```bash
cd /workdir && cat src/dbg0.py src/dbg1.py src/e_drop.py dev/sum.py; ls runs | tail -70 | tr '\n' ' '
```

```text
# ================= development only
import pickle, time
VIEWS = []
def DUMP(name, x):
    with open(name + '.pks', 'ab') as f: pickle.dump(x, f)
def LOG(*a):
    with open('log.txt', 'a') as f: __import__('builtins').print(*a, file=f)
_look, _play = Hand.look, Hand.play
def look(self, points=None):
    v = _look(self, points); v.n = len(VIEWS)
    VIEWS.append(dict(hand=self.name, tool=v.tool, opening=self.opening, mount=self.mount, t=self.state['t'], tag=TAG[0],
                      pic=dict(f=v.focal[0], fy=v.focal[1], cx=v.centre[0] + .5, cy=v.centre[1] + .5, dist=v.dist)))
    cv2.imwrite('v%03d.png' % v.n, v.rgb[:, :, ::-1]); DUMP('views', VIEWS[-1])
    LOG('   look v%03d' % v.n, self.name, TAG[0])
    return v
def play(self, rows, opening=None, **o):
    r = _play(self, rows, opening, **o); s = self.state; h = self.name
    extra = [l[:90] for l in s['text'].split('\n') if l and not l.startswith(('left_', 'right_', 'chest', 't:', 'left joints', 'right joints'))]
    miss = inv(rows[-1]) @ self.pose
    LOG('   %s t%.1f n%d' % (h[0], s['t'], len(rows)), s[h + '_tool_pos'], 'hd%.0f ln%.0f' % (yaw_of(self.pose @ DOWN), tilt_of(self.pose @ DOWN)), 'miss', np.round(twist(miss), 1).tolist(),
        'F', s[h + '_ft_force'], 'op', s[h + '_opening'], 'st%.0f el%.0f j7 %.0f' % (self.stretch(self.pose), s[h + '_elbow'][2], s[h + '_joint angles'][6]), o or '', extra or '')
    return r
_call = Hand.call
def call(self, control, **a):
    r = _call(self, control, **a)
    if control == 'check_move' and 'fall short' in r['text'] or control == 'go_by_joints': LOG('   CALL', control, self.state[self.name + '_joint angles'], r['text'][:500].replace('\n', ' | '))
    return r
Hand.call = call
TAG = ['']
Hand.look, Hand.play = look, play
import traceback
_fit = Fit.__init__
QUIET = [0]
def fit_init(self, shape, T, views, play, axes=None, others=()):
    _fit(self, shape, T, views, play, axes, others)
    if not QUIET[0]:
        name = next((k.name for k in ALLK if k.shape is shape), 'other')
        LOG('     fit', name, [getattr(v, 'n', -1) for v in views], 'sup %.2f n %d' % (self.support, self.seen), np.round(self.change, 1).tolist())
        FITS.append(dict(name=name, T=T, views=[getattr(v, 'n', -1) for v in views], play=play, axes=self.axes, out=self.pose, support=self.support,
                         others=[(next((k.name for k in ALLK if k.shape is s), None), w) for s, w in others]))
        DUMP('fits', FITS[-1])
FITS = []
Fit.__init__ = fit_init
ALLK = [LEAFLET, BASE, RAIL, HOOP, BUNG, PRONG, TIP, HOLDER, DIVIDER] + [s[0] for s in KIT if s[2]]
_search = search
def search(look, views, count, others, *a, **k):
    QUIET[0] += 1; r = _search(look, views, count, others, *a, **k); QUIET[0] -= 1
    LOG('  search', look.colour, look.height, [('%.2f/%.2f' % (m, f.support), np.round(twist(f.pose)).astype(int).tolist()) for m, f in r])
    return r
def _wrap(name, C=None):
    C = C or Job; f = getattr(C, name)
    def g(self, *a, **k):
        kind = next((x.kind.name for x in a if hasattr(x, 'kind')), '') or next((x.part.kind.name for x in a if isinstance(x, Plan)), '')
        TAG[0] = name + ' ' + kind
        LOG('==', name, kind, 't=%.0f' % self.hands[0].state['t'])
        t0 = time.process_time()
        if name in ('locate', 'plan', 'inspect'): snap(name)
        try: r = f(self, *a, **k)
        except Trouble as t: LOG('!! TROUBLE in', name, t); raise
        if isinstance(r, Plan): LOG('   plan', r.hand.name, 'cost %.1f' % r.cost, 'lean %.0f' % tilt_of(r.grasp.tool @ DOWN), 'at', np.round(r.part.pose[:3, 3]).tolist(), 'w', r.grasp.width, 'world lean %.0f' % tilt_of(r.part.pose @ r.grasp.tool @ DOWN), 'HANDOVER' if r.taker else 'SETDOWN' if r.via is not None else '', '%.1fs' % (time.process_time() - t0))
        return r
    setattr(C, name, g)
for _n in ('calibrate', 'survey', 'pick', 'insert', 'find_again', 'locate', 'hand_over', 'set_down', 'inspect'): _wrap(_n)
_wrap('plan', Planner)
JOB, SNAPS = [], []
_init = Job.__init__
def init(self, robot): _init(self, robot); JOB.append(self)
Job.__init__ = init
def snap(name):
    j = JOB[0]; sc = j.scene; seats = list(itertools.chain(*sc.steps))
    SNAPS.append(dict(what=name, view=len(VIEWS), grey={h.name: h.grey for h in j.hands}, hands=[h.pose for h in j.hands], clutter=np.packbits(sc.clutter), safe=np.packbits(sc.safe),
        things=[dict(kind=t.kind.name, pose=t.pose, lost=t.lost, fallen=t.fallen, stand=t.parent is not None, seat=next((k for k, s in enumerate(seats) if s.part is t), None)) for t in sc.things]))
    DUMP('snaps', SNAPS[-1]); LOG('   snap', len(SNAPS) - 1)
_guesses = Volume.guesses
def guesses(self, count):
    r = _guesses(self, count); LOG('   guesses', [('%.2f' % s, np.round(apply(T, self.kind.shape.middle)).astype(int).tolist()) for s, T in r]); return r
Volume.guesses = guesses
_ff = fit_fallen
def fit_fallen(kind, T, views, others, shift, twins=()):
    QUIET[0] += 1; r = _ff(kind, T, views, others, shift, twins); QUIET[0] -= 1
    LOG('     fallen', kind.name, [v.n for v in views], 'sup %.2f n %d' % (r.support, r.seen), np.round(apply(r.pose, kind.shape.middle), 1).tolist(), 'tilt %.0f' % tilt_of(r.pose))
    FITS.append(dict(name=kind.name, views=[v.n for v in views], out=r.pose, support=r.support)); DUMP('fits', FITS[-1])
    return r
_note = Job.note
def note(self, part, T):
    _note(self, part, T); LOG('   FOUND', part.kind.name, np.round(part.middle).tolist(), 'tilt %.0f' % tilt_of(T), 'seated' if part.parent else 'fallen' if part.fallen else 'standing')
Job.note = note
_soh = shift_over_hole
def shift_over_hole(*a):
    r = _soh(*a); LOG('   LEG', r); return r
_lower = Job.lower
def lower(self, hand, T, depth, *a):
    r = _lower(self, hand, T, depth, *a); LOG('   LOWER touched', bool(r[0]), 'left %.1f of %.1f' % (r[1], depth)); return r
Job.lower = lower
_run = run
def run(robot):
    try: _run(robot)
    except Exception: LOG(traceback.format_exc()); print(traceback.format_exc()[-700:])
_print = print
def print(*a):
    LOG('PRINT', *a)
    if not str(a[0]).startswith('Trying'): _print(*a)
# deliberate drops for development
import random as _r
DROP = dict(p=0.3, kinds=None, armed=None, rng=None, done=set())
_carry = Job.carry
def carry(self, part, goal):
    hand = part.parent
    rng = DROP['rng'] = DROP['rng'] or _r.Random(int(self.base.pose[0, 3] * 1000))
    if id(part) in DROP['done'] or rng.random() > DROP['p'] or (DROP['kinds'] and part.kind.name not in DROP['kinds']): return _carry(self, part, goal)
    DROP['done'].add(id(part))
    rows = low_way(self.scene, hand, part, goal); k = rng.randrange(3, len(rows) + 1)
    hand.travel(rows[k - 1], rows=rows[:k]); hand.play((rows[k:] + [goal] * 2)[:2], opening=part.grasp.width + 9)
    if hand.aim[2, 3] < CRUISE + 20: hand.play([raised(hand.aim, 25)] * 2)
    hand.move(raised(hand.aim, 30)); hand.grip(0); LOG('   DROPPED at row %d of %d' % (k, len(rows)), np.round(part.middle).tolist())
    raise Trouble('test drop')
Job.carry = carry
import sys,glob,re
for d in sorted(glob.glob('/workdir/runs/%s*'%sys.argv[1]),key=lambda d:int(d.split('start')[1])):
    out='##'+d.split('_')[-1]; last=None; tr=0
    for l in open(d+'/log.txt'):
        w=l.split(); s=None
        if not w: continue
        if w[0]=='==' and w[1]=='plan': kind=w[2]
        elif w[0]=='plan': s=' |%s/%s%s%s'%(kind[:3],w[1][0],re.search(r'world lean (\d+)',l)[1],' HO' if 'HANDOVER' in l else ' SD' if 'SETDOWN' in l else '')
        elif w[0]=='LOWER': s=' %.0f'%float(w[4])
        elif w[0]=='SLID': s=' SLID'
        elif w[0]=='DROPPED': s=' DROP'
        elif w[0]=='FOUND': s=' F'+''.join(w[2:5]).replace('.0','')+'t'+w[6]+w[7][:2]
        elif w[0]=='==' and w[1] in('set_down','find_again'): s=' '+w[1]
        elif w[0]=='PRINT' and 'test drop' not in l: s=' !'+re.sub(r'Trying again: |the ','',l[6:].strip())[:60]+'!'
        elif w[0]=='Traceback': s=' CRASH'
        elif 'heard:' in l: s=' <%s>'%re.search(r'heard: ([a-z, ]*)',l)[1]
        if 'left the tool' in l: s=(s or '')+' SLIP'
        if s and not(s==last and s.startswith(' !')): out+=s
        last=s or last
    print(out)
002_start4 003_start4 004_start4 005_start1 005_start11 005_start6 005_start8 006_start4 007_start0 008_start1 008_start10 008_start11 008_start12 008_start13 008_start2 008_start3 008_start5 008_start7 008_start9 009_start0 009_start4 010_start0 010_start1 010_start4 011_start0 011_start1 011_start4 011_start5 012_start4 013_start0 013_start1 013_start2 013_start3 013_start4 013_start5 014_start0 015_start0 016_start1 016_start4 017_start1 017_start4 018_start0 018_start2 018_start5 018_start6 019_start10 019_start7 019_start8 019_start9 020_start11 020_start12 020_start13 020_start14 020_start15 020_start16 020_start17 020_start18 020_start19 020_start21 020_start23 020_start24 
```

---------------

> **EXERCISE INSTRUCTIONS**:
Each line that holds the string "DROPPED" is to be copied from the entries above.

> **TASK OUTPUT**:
    hand.move(raised(hand.aim, 30)); hand.grip(0); LOG('   DROPPED at row %d of %d' % (k, len(rows)), np.round(part.middle).tolist())
        elif w[0]=='DROPPED': s=' DROP'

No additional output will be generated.